No curto-prazo, quer o docente da FEUP quer o da Nova SBE apelam a soluções temporárias de diversificação das fontes de energia. “No curto-prazo, não é possível converter a economia para outra forma de energia”, adverte Pedro Pereira.

Peças Lopes defende que se vá “comprar mais gás aos Estados Unidos, mais gás ao Catar, ao norte de África, à América do Sul e, por exemplo, a Moçambique, que tem uma exploração de gás natural nascente”. Pelo contrário, Francisco Ferreira considera que “construir infraestruturas para os combustíveis fósseis” provenientes de outros países constitui “um desperdício de dinheiro”. Defende por isso mais “investimentos na nossa independência energética, ou seja, na eficiência energética e nas renováveis”.

Mas o que pode significar uma transição energética no longo-prazo? Para além de ajudar a mitigar os efeitos das alterações climáticas, há também o potencial de desenvolvimento económico e de liderança na área das tecnologias de energias renováveis. João Peças Lopes relembra que “Portugal pode desenvolver clusters industriais associados a esta transição energética”.

O docente acredita que, assim, o país conseguirá “desenvolver uma capacidade de exportação, de conhecimento e de tecnologia” que conduza a um maior desenvolvimento económico. João Pedro Pereira refere também as consequências positivas para a economia, que seria beneficiada pelo fortalecimento do “tecido académico, inovador e empresarial português”. “Não há razão nenhuma para a inovação não ser feita cá”, diz o professor da Nova SBE.

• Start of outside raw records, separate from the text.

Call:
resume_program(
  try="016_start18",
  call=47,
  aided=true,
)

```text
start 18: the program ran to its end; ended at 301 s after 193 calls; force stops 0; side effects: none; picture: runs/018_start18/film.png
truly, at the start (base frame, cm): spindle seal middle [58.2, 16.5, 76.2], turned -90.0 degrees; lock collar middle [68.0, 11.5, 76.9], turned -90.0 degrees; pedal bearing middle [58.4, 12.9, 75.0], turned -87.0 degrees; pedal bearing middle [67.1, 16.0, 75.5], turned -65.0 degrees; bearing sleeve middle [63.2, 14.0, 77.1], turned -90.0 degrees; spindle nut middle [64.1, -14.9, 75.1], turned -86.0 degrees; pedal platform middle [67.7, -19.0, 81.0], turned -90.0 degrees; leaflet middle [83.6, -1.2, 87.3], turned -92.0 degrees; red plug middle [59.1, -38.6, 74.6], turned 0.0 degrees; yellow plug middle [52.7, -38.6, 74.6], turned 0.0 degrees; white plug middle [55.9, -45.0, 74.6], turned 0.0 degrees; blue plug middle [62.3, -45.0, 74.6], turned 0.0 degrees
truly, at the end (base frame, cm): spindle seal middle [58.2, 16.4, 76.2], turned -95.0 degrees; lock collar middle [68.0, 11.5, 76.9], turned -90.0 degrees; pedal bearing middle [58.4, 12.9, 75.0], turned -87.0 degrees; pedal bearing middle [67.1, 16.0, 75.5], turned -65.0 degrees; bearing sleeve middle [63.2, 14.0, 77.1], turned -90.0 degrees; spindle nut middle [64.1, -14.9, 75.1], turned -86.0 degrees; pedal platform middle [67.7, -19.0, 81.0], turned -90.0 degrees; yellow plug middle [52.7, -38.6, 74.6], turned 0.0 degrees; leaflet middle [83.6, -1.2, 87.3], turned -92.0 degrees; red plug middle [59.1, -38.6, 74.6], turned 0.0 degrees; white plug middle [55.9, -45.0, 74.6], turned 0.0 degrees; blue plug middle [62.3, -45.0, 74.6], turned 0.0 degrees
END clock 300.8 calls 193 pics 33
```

Promover a mudança é sempre complicado quando nós já temos interesses instalados e lucros que estão programados

No fim, “promover a mudança é sempre complicado quando nós já temos interesses instalados e lucros que estão programados”, suspira Francisco Ferreira. De otimismo moderado, a esperança é que a transição energética seja acelerada. Só assim será possível que Portugal se torne autónomo energeticamente, ao mesmo tempo que avança na proteção do meio ambiente.